El proceso de aprendizaje llevará al estudiante a pensar creativamente, a desarrollar y potenciar el desarrollo de habilidades científicas, tecnológicas y sociales que favorezcan la toma de decisiones, la solución de problemas, la integración, organización y comprensión de la información, pero principalmente el aprender a aprender.

Retos para el estudiante en línea

· Adoptar una actitud crítica y creativa de las Tecnologías de la Información y la Comunicación y participar activamente durante su formación académica.
· Cuestionar, replantear, investigar e idear nuevas formas de descubrir, con el impulso de seguir explorando y generar la oportunidad para obtener más conocimientos.
· Adaptarse al trabajo en un entorno cambiante, valiéndose de la creatividad, la comunicación, la colaboración y la resolución de problemas.
· Optimizar la comunicación escrita, prácticamente es el recurso más sólido para expresarse en la modalidad en línea, por lo que se deberá optimizar el uso de la gramática, sintaxis y semántica.
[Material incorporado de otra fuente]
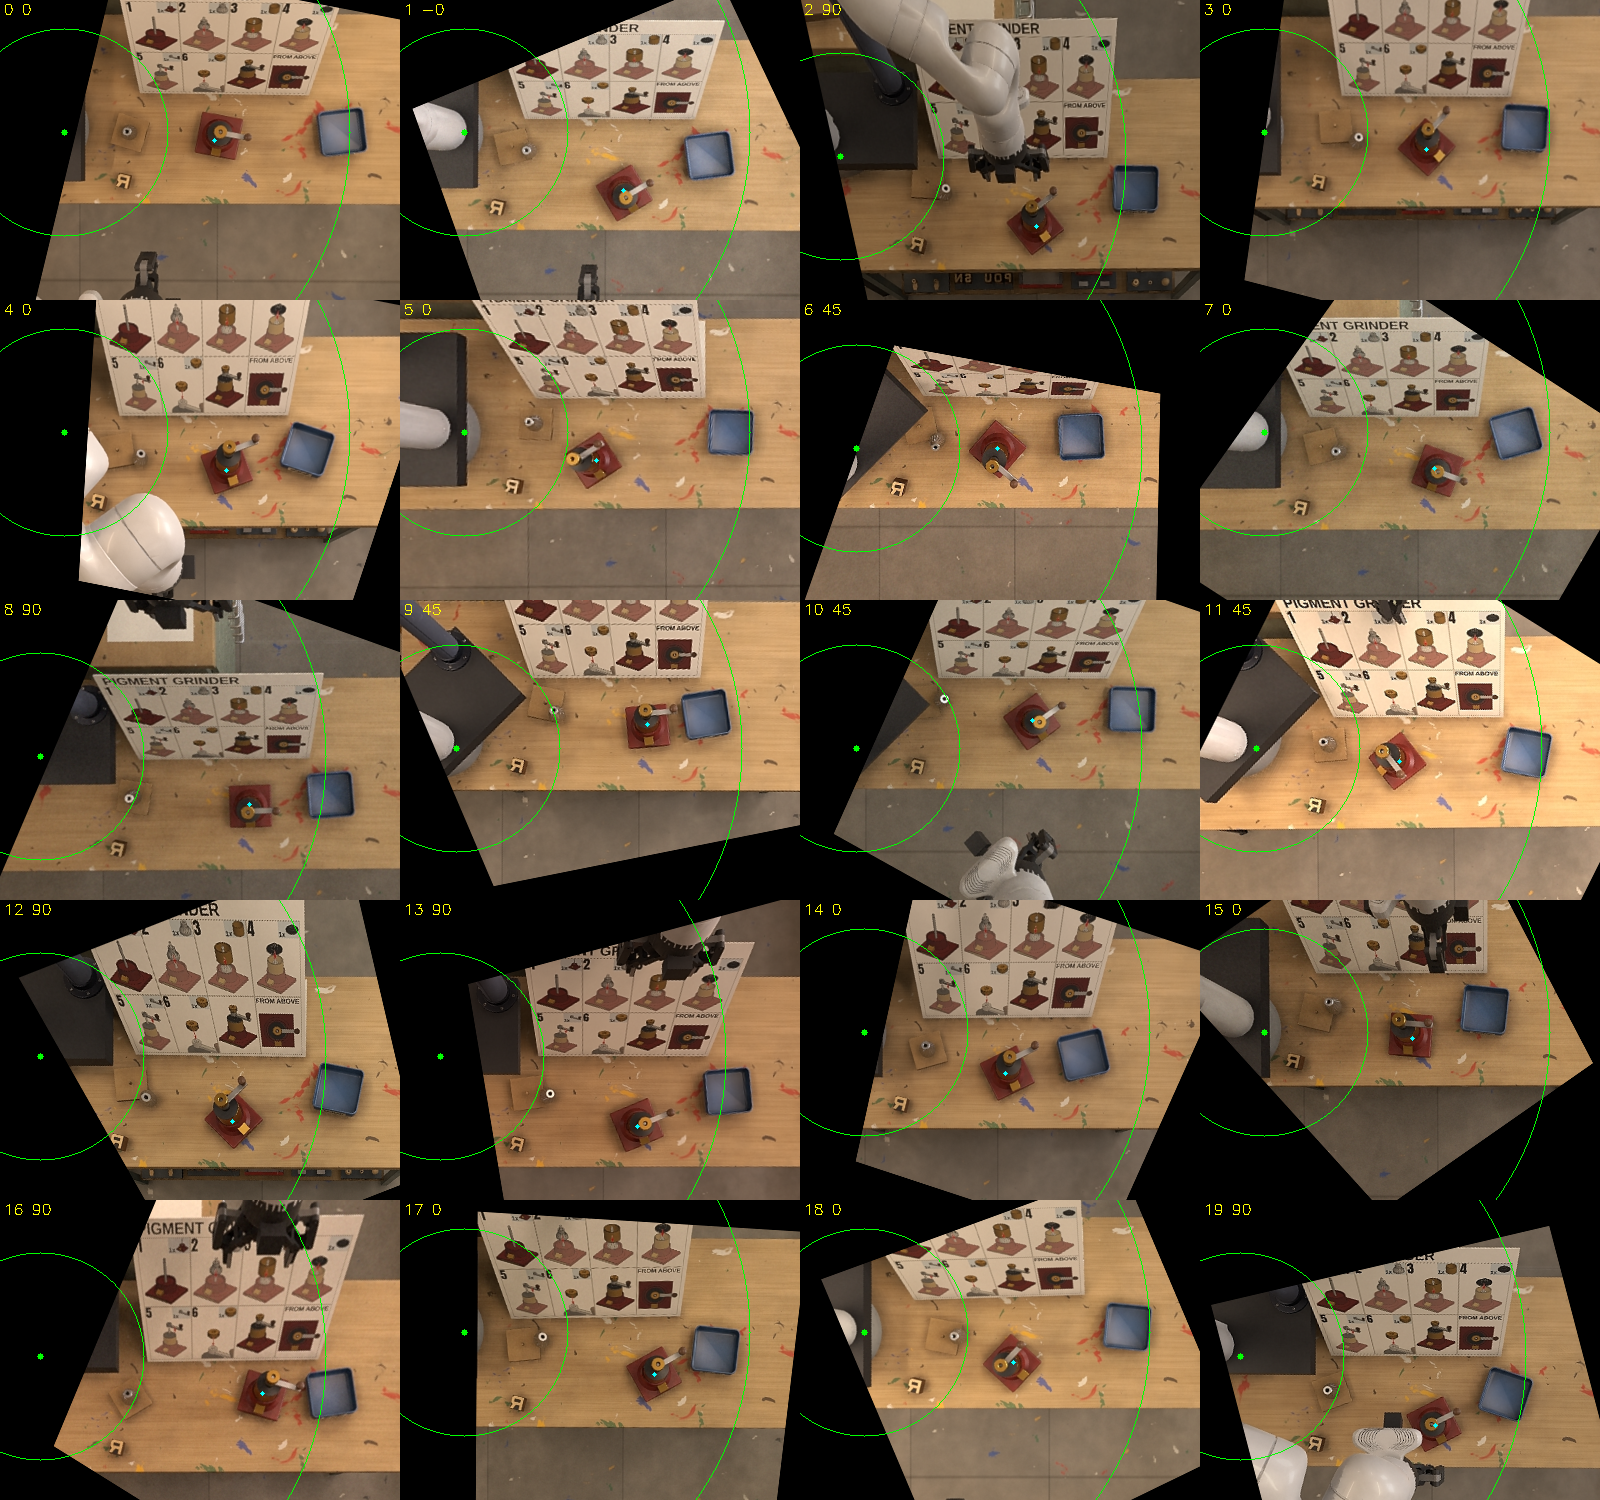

De acuerdo a la información presentada, el ser un estudiante en línea implica ciertos saberes, actitudes, retos, exigencias, ventajas y compromisos, pero sobre todo la disposición de aprender, la educación en línea no tiene por qué concebirse como fácil o difícil, el estudiante en línea tiene ante sí la oportunidad de marcar su propio ritmo de aprendizaje y de trazar sus horizontes de estudio de acuerdo con sus metas académicas.